$ f(x) = \delta_{ x: 1^Tx = k} $ is an indicator function that return 0 if x is in $\{ x: 1^Tx = k\} $ and infinity otherwise.
I'm calculating its convex conjugate $ f^*(z) = \sup_x z^Tx - f(x) = \delta_0(z) $ because $f^*(z)$ goes to infinity when $z \ne 0$.
I know that $f^{**}=f $ because f is closed and convex, so I computed the convex conjugate of $f^*(z)$ which is
$f^{**}=f =\sup_z z^tx - \delta_0(z) $
but now it seems that this expression is just zero because z must be zero otherwise it goes to -infinity, and I could not recover $f$
Can someone tell me what am I doing wrong?
You computation of $f^*$ is wrong.

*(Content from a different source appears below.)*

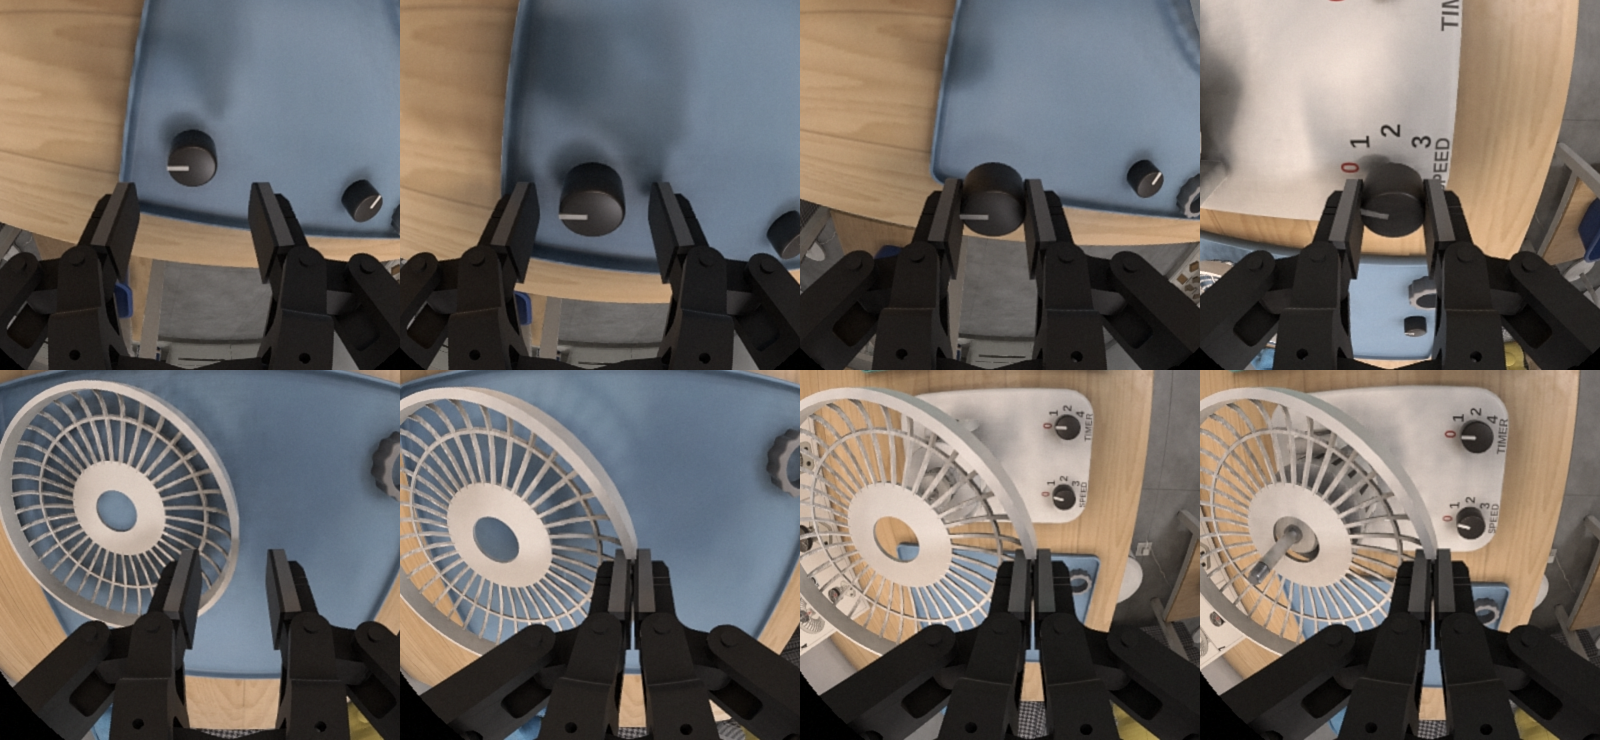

Call $\pi:\Bbb R^n\to\mathbf 1^\perp$ the orthogonal projection and $q:\Bbb R^n\to\Bbb R$ the functional such that $q(v)\mathbf 1=v-\pi(v)$. I.e. $q(v)=\frac1n\mathbf 1^\top v$. $$f^*(z)=\sup\{z^\top x\,:\, \mathbf 1^\top x=k\}=\sup\{q(z)k+\pi(z)^\top x\,:\, \mathbf 1^\top x=k\}$$
Now, if $\pi(z)\ne 0$, then indeed $f^*(z)=\infty$ because we can evaluate it on the sequence $x_m=m\pi(z)+\frac kn\mathbf 1$. But if $\pi(z)=0$, then $f^*(z)=q(z)k=\frac kn\mathbf 1^\top z$.
So actually $f^*(z)=\frac kn \mathbf 1^\top z+\delta_{\operatorname{span}\mathbf 1}(z)$.